Your example of a leftist that can win in a red state is...Bernie Sanders? Kamala won Vermont by 30+ points. That's not a red state.
Everything else you said was hypotheticals and wish casting. The DNC cleared the way for Dan Osborn and he still lost. I'm sorry that the state senator you like got beat in the primary. That's politics. Leftist got beat in SF in 2025. If you can't win SF I don't think there is hope for Kentucky.
Bernie Sanders won against Trump in h2h polls in 2016 and 2020, quite strongly. Booker was on his was to something similar.

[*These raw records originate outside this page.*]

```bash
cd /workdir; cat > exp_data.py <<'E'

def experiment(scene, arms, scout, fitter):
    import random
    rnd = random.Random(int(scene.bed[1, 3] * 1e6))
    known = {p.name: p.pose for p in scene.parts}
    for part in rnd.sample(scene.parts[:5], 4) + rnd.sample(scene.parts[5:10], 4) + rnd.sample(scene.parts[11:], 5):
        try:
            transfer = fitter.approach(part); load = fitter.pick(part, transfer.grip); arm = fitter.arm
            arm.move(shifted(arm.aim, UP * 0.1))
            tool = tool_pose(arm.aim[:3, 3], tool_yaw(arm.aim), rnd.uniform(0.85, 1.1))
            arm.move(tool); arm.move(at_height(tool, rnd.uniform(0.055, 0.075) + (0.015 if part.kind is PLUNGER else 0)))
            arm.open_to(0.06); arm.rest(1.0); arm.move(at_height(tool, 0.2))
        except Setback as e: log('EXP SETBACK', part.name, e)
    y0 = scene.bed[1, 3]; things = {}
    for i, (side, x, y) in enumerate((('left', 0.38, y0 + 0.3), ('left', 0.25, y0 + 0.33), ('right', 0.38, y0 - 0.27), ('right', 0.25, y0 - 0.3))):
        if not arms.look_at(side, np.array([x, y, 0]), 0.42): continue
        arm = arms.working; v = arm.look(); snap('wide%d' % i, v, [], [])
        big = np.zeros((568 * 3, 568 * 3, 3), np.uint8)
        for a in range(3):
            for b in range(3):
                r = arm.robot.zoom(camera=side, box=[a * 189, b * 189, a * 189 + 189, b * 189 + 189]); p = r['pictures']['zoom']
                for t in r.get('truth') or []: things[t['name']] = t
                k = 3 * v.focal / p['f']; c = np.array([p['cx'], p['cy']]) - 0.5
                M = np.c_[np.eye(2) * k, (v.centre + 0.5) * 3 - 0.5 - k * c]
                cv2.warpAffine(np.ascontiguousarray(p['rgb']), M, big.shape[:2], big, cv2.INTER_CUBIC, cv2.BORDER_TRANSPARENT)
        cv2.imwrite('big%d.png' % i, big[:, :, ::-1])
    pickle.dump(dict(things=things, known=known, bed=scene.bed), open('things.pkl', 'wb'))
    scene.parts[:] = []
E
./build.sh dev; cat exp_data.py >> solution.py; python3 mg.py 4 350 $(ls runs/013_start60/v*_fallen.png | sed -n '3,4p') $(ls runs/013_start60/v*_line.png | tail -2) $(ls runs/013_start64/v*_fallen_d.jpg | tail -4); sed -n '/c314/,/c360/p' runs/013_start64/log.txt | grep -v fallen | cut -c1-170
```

Even 2008 Obama campaigned left of Clinton (we made the correct choice as far as an electoral victory goes, then, if not necessarily policy-wise).
These are realities that the DNC won't face because it threatens their donors. SF is a bad example as a region on a neoliberal stranglehold that is only nominally leftist, but much more concerned with money. The political machine there is adept at crushing upstarts. Nancy Pelosi had a serious challenger several years ago; she refused to debate him, and bad actors with Pelosi connections torpedoed his efforts with specious harrasment campaigns.
Which is all to say that the DNC and its local arms go out of their way to actively scuttle anything that doesn't have their seal of approval. Hope in SF, Kentucky, and elsewhere is not a function of progressive electoral capability, but of establishment Democrats' willingness to play fair or dirty.
Harris beat Trump in H2H polls against Trump in 2024. What matters is likely voters in swing states. Sanders gets crushed across the board when it comes to people actually voting, which is why he lost the primaries. Pelosi gets donors, and her primary opponents don't. No smoke-filled rooms needed.
>Harris beat Trump in H2H polls against Trump in 2024.
Not as consistently, not by the same margins, and with a large amount of ambivalence from swing voters. They liked Sanders in a way that Harris could never emulate. Every election over the last generation, save 2012, was determined by answering the question, "Are you sufficiently different from the last guy?" Obama, Trump, Biden, and, yes, Sanders were. McCain, Romney, Clinton, Trump (ironically), and Harris were not.
Sanders lost Democratic primaries (sometimes in dubious fashion), but kicked our milquetoast candidates' butts with swing voters in swing states, which I agree is what matters (other than not losing the progressive base, which is also something he was good at). He peeled off independents and Republicans who were fed up with Democratic centrism; as with Trump, ANY change would do for them, as long as it was unequivocal. And Sanders had the advantage of not having a history of raping women. Our loss, sabotogating his campaign (literally).
Getting donors isn't a virtue. Several successful Democratic candidates have run on eschewing the wrong kinds of donors. Regardless, she uses the smoke-filled rooms anyway. And then lies about basic stuff like, "This will be my last time running for office." It's no wonder that people on both sides of the aisle hate her. She represents many of the reasons Democrats lose, and only wins herself through momentum and subterfuge.
If the just move more left strat worked, I would expect to see an AOC style candidate in at least one red state. But the truth is that style of politics isn't popular outside of a few very blue districts.
Dan Osborn gave of a glimpse of what a left populist campaign in a red state might look like but he still lost. And half of his positions would get you cancelled by the AOCs of the world. The reality is a 2012 Obama platform is about as far left as you can go and hope to win a nationwide general election in the current US political climate.